A Good Top is Hard to Find: Revisiting the S&M Classic Leash 20 Years Later

by | April 20, 2021

The thrill of unearthing novel sexual knowledge is one I know well. My first book charted the phenomenon of rediscovery in sex writing, specifically the tendency for basic information about the clitoris to be “lost” and then “discovered” by scientists and experts ad infinitum, from Realdus Columbus who claimed to discover the organ in 1559 to Helen O’Connell who used MRI technology in the late 1990s to map, beyond any scientific doubt, the clit’s massive internal sprawl, though some feminist doctors have been asserting as much since the late 1970s. If one were to consult the historical records, it might seem that no sooner do we learn how to have “good sex”, do we forget. It’s true: sex books rarely present new information. But, if knowledge, and knowledge alone, is not what we seek when we read such guides, what exactly is it that we hope to discover?

Maybe, like me, some just want to take the edge off our inexperience, anesthetize our uncertainty. In my early twenties, I streamed hours of clips of bodies moaning, sucking, tugging, spitting, and stuffing all kinds of objects into every hole. I did this not to jerk off but to learn what others might want to do with my body. Once confident in the range of possible acts, and my ability to perform them, my research pivoted from how to be good at sex to how to best enjoy it, which I later suspected was another way to ensure that I was truly good.

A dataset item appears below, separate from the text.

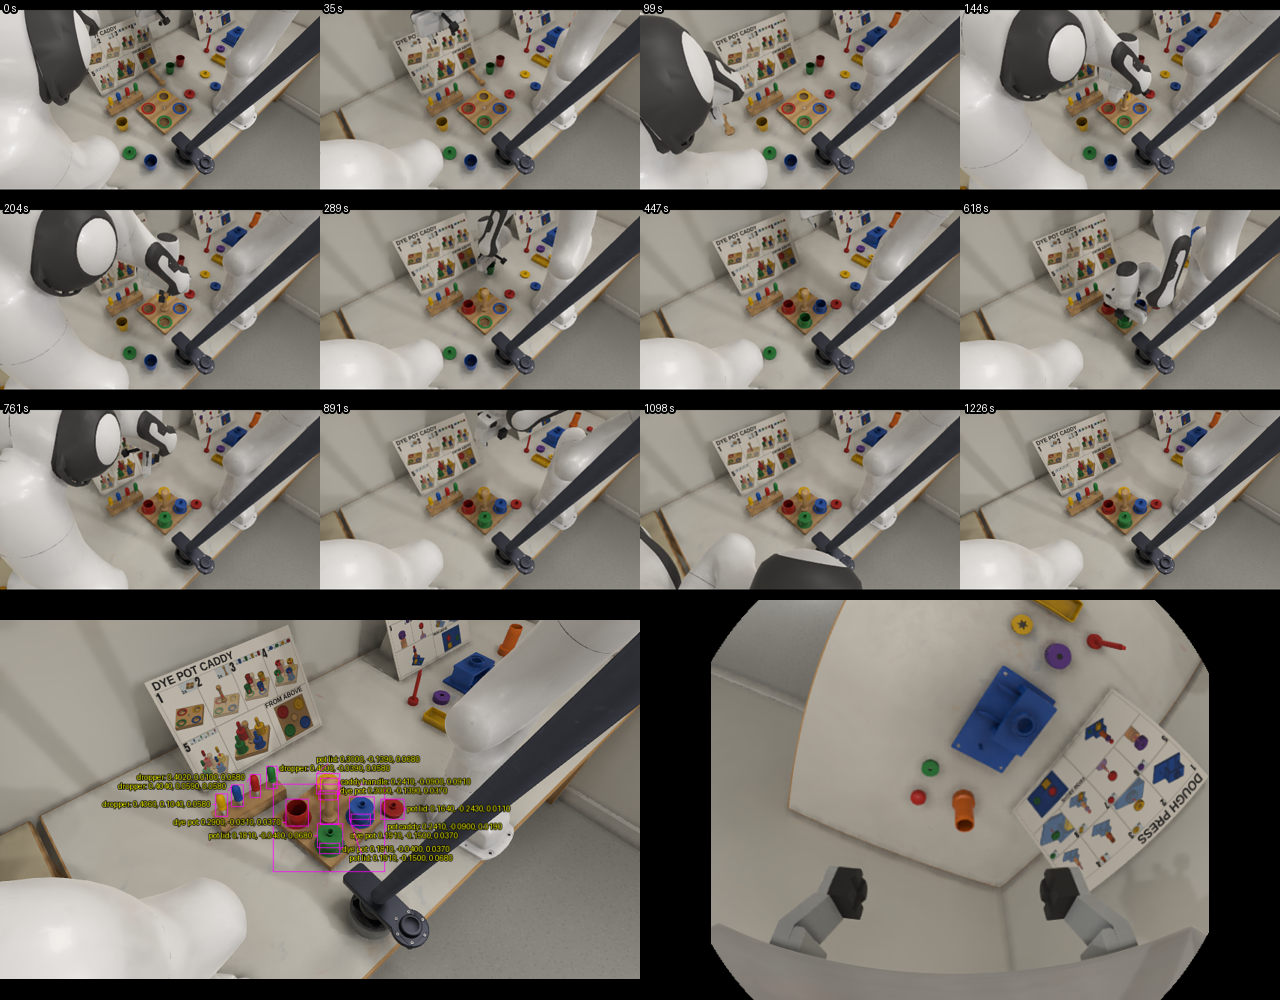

Others go about things differently. Some navigate life’s uncertainty not through exhaustive fact-finding but, rather, a curated loss of control, a masochistic release from the obligation of knowing what one wants and acting upon it. This is true for Chris, the narrator of Jane DeLynn’s brilliant S&M classic Leash, published by Semiotext(e) in the early 2000s.  

As a middle-aged, upwardly mobile writer living in Manhattan, Chris has spent countless hours analyzing her own and others’ desires. Nonetheless, lasting satisfaction alludes her. “So often one gets what one consciously does not want and does not get what one consciously wants that one begins to wonder if there’s a pattern,” she tells us early in the novel. Nights spent drinking beer at The Bar no longer guarantee adventure or even distraction. When her partner leaves for the summer to research in Stockholm, Chris answers a personal ad. She soon finds herself blindfolded in a dilapidated apartment building, ordered to undress by a woman she refers to only as “Sir.” Not knowing what will happen next, or anything about Sir, frightens until it liberates.  

Cuffed, and with her bare ass high in the air, Chris wonders, “What is behind pain?”

As soon as she learns, she wants more. When Sir presses the cold tip of a latex dildo in and out her unlubricated asshole, it’s a deep, diffuse ache, a pain so great it obliterates all the tedious thoughts in her head. Almost. She doesn’t come, but when she walks out into the warm night, she feels high, alive, and awake. 

During her second visit, Chris’ easy elation dissolves into sobs. Sir asks her to perform an act so repugnant she cannot hide, much less control, her inherent disgust. Not yet. Chris resigns herself: the fling cannot go on. This prospect frightens her almost as much as performing the original repugnant act and so, to console herself, Chris stops off at The Bar but quickly leaves. Cruising is now pointless. How can she know who or what she wants if she no longer knows who she is? And what if she no longer wants to want at all?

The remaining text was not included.